Шарлотта выключила компьютер, убрала пустые бокалы и за руку повела Маклеода в спальню в задней части дома. Двойная кровать с массивным резным деревянным изголовьем занимала почти всю комнату, оставляя место лишь для высокого гардероба. Стены и дверь были оклеены кричаще-яркими, зелеными с розовым, обоями. Голая лампочка под потолком убивала всякое подобие уюта. Было промозгло, пахло подвальной сыростью.
— Надо было оставить форточку открытой и проветривать дом, — с досадой сказала Шарлотта. — Это комната родителей, моя на чердаке. Там теплее и суше, но всего одна узкая кровать. — Рассказывая, она открыла окно, широко распахнув ставни и вставила в пазы сетчатый экран от насекомых.
Постель оказалась сырой и холодной. Обнаженные, они тесно прижались друг к другу и лежали, согреваясь. Маклеод обнял Шарлотту, накрыв рукой грудь, и почувствовал ладонью острый сосок, напрягшийся от холода. Но мысли о сексе не посетили двоих уставших людей, которым было удивительно комфортно рядом. Через несколько минут после того, как Шарлотта выключила свет, оба уже спали.
Разбудило его не солнце — когда Энцо проснулся, давно было светло. Солнечные лучи, косыми стрелами влетев в открытое окно, шаловливо разбежались по постели яркими горячими пятнами. В комнате пахло лесом, за окном гудели насекомые. Скорее его разбудил звон церковного колокола в деревушке на вершине холма. Сколько же прозвонили — семь, восемь, девять раз? Он лежал с закрытыми глазами, наслаждаясь теплом и прислушиваясь, не прозвонят ли снова: иногда часы отзванивают дважды, на случай, если не слышали работники в полях. Колокол вновь зазвонил. Маклеод насчитал двенадцать ударов. Полдень. Они проспали почти восемь часов.

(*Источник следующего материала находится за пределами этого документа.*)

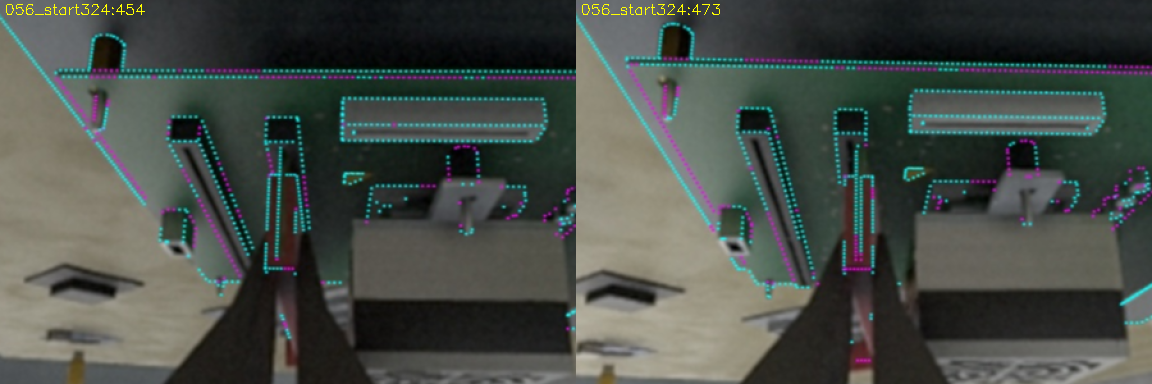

Повернув голову, он увидел, что Шарлотта еще спит. Спутанные темные кудри рассыпались по подушке, рот был слегка приоткрыт — мягкие губы чуть выпячивались, выпуская воздух при выдохе. Энцо охватила огромная нежность. Ему захотелось легонько провести пальцами по этим чудесным губам и поцеловать их, чтобы Шарлотта проснулась с ощущением его вкуса. Он хотел заняться с ней любовью. Не неистово, как они делали раньше, но нежно, не торопясь, погрузившись в долгое, упоительное забвение.
Но Шарлотта спала так сладко, что Энцо стало жаль ее будить. Он тихо встал с кровати, поднял одежду с пола, куда побросал ее вечером, и сунул ноги в кроссовки. Откинув волосы со лба, он стянул их тесьмой пониже затылка. В ванной ополоснул лицо и вернулся в кухню сварить кофе. Открыв окна справа и слева от входной двери, чтобы впустить свет и воздух, он вышел на террасу, заплетенную виноградом, поднимавшимся по ржавой металлической перголе. Наверняка семья обедала здесь летними вечерами, с удовольствием оглядывая свой собственный кусочек рая. Крошечные деревушки из медово-желтого камня сгрудились в речной долине или гордо оседлали вершины холмов — шпили церквей торчали над кронами деревьев, сплошь покрывавших возвышенности. Овраги и ущелья, изрезавшие ровный зеленый ковер, обозначали внешние границы долины, которую когда-то вымыли в скальной породе быстрые полноводные реки.